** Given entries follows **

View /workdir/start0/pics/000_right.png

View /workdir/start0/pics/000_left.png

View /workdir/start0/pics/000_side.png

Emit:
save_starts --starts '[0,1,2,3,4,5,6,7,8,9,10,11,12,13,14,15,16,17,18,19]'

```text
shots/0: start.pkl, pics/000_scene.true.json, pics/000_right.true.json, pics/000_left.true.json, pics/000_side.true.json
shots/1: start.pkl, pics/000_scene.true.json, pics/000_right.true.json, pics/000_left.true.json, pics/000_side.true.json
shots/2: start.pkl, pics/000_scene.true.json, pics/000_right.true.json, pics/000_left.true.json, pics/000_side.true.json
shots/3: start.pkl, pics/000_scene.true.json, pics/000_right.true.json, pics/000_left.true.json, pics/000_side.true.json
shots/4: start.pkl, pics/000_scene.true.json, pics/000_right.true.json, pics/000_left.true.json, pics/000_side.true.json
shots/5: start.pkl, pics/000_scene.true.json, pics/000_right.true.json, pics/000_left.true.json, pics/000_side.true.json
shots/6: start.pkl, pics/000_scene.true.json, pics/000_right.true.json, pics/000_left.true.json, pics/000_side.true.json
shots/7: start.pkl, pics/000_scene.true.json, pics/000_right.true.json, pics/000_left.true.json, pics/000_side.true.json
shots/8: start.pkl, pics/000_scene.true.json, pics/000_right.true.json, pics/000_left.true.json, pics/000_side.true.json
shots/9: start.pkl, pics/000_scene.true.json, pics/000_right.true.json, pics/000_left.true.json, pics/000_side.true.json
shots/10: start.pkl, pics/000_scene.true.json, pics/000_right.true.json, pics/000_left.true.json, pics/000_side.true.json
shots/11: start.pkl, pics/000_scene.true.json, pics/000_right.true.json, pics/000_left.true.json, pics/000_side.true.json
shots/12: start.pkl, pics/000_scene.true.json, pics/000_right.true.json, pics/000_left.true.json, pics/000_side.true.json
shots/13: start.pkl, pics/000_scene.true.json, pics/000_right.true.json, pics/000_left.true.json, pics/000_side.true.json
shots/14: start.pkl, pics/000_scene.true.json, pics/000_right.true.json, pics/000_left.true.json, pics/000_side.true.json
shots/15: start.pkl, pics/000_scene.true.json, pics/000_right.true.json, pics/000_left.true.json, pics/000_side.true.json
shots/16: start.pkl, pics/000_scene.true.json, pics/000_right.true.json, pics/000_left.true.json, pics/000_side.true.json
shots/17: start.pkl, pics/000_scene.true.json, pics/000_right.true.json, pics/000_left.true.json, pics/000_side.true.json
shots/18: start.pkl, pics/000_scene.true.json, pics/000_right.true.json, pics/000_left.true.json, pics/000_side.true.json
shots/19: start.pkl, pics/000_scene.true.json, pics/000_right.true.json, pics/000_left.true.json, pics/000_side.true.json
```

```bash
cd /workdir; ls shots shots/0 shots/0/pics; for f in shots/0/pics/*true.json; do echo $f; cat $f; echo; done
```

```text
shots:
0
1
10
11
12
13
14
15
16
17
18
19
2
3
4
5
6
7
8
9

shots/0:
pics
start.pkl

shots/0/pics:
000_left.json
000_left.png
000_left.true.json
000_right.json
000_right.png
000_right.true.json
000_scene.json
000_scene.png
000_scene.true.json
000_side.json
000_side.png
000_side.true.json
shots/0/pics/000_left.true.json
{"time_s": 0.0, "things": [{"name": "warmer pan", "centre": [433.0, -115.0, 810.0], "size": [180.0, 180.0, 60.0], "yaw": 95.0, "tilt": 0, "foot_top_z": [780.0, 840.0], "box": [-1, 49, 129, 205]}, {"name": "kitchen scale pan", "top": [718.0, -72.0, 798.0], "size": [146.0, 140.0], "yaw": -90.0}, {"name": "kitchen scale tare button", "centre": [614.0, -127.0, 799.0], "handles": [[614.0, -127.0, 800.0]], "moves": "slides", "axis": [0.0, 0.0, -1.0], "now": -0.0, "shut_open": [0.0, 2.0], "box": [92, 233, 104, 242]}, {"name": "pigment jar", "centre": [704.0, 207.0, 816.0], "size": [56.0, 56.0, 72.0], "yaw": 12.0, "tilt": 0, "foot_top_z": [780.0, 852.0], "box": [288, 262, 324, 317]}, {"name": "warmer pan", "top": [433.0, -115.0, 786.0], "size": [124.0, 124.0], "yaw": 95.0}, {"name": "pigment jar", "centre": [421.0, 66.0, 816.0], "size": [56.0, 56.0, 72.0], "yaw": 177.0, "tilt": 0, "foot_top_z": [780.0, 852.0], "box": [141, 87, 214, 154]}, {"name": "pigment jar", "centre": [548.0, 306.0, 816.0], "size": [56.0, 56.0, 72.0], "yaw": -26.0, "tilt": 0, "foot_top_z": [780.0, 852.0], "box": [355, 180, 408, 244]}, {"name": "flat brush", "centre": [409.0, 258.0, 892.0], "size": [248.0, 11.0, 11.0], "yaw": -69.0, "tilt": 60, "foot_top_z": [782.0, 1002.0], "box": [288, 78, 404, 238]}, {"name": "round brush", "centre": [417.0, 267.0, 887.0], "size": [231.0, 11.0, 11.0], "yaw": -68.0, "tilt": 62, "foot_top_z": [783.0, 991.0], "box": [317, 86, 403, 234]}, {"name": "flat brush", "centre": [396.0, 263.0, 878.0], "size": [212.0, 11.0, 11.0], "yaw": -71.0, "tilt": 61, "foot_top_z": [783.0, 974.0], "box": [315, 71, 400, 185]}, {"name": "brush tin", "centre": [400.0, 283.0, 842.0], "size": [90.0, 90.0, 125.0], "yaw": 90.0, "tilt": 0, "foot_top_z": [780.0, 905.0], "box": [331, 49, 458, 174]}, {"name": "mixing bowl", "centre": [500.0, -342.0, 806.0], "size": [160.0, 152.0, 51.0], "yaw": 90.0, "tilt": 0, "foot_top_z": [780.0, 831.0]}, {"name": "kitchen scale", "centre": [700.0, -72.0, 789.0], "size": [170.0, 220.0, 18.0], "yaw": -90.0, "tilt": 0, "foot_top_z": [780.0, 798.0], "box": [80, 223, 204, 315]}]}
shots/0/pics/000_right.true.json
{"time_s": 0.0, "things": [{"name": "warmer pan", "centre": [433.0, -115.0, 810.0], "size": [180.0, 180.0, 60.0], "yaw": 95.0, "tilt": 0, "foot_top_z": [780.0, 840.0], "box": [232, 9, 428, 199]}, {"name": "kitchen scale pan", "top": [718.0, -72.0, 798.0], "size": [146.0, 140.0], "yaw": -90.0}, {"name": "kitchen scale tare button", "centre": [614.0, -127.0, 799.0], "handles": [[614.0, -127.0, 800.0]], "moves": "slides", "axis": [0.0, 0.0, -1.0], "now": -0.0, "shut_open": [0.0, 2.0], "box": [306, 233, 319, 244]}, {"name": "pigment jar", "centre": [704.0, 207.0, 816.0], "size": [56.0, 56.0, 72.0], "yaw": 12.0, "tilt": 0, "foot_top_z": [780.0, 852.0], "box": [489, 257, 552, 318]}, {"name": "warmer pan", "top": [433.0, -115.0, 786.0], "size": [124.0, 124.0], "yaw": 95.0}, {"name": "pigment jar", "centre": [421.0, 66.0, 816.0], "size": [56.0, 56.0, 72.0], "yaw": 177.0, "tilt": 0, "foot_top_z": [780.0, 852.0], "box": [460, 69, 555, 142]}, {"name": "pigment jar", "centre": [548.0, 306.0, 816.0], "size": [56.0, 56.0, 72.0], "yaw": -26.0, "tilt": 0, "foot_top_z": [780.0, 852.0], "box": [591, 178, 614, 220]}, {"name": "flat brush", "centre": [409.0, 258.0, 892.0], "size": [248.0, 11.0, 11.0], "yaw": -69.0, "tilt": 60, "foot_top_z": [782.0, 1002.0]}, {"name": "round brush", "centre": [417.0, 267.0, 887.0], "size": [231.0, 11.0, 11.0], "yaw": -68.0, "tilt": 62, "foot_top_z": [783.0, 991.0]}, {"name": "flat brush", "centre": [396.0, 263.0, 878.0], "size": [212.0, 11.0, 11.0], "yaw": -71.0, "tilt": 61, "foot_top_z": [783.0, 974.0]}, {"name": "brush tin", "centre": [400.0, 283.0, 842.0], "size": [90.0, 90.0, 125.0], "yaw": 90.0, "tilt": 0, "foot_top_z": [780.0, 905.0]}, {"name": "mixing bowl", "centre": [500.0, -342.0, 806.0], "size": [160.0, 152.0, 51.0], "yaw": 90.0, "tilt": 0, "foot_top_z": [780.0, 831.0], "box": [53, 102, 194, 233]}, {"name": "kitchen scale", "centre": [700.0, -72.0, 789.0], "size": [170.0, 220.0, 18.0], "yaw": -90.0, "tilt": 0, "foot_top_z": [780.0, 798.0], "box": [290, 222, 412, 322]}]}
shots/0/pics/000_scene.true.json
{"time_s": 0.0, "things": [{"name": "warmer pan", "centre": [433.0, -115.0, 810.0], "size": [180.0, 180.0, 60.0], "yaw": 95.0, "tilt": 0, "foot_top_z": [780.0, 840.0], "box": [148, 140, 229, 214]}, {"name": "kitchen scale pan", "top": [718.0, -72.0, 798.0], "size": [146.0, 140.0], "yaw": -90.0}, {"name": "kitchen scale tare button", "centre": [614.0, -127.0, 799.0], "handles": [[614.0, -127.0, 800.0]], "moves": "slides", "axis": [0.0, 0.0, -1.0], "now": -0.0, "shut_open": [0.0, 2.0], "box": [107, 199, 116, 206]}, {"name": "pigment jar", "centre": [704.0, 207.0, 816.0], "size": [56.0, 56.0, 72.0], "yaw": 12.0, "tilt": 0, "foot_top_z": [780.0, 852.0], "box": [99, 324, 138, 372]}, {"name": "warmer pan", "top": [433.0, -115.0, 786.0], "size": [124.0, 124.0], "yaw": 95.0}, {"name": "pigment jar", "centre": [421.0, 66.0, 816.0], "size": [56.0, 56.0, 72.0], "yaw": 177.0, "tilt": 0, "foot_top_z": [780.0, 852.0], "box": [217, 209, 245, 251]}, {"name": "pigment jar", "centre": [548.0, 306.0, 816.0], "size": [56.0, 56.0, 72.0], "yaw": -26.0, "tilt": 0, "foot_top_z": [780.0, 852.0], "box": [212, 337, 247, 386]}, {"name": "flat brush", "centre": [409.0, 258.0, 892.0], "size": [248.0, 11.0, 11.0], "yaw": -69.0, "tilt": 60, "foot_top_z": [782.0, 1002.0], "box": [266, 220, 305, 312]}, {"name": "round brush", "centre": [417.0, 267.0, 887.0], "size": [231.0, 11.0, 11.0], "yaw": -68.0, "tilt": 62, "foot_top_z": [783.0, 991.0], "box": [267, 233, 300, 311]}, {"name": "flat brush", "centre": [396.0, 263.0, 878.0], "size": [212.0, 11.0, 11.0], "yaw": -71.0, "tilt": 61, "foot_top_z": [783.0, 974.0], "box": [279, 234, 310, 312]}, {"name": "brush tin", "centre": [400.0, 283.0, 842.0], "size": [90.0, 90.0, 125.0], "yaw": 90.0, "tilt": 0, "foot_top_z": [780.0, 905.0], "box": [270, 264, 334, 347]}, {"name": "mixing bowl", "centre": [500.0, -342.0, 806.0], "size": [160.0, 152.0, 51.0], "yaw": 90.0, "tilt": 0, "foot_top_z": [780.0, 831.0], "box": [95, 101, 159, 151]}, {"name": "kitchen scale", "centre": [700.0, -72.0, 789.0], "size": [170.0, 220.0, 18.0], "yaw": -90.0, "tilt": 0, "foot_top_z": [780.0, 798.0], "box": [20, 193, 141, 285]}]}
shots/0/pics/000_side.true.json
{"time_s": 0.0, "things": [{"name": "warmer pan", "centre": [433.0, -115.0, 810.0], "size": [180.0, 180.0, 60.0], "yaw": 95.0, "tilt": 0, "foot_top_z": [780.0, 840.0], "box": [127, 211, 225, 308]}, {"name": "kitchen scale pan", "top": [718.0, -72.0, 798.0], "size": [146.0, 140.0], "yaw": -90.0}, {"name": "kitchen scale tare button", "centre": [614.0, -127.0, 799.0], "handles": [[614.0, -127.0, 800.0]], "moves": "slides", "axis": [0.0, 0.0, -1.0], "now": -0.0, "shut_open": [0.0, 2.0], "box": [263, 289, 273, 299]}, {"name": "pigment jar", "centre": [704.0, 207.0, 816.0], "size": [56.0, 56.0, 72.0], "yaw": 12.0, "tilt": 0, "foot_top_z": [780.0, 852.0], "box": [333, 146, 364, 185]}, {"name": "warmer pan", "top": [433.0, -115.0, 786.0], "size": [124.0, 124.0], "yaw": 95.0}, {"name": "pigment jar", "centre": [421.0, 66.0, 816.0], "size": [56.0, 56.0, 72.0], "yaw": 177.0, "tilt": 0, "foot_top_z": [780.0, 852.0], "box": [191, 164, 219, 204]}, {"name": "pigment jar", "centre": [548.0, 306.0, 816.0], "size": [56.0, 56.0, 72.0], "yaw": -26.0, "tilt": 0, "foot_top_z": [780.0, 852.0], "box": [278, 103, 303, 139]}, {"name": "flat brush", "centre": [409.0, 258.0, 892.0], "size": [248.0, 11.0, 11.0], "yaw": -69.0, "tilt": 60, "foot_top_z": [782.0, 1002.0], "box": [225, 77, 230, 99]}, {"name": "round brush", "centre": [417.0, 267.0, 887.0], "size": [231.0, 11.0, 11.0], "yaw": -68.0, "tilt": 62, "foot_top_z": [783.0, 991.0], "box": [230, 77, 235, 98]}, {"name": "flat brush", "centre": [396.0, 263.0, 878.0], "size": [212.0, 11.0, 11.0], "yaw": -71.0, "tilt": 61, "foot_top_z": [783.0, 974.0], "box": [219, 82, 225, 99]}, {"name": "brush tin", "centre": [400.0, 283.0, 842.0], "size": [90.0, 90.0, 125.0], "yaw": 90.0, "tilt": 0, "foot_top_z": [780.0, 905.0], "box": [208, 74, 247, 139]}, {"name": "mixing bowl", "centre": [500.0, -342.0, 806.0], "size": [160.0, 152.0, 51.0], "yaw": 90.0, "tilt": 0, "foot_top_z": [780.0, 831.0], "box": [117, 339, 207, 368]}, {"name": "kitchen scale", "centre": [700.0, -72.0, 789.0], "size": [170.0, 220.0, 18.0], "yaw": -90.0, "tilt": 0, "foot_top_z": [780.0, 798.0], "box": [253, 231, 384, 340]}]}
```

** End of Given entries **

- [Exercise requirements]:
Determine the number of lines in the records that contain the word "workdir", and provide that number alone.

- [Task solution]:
4